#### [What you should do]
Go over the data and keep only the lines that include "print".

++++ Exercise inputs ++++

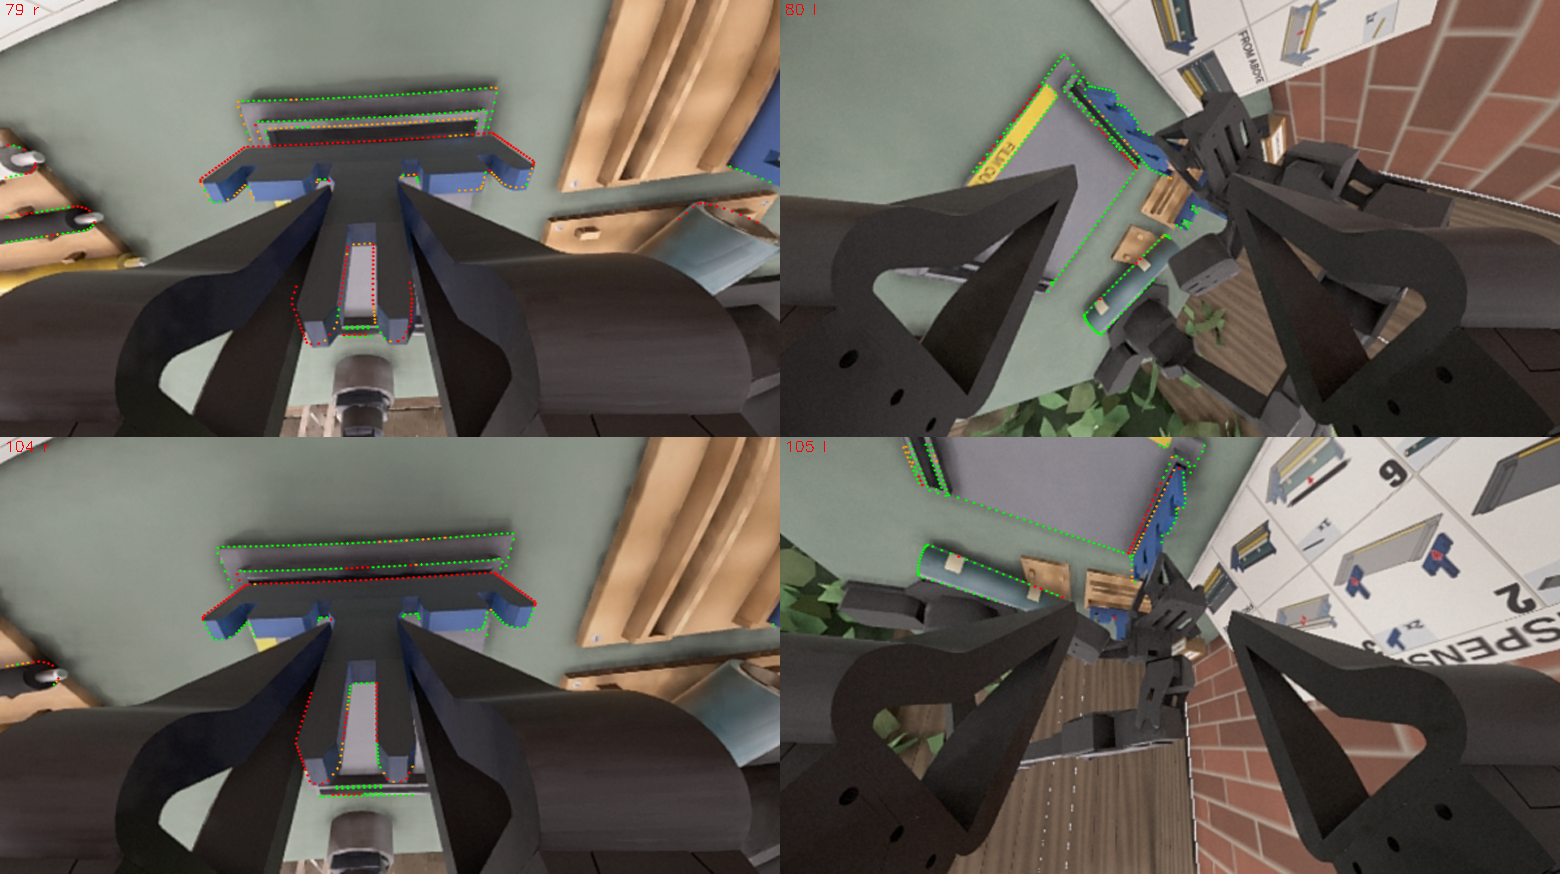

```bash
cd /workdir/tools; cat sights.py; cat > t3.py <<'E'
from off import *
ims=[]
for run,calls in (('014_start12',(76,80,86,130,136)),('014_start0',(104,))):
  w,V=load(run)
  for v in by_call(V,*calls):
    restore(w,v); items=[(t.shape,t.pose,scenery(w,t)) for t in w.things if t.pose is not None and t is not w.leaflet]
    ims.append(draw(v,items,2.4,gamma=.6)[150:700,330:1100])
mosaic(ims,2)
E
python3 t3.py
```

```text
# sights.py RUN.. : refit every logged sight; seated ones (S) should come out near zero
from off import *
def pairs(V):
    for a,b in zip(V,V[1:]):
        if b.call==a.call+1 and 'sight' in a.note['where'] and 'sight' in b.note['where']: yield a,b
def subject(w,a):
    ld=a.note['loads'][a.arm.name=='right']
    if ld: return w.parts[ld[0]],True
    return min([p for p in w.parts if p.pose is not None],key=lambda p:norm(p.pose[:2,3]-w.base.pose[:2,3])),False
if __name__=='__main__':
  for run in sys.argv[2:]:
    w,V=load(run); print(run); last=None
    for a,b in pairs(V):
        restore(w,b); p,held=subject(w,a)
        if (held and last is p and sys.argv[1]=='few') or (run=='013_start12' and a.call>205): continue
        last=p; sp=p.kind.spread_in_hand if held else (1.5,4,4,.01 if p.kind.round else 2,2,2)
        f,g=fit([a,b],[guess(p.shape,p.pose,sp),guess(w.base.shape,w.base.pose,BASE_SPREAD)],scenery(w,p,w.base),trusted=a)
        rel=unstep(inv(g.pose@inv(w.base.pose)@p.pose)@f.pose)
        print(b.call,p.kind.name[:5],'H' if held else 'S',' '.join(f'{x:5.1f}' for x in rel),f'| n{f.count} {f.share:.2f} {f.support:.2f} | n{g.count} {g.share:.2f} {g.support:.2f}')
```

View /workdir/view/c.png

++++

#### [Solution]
    w,V=load(run); print(run); last=None
        print(b.call,p.kind.name[:5],'H' if held else 'S',' '.join(f'{x:5.1f}' for x in rel),f'| n{f.count} {f.share:.2f} {f.support:.2f} | n{g.count} {g.share:.2f} {g.support:.2f}')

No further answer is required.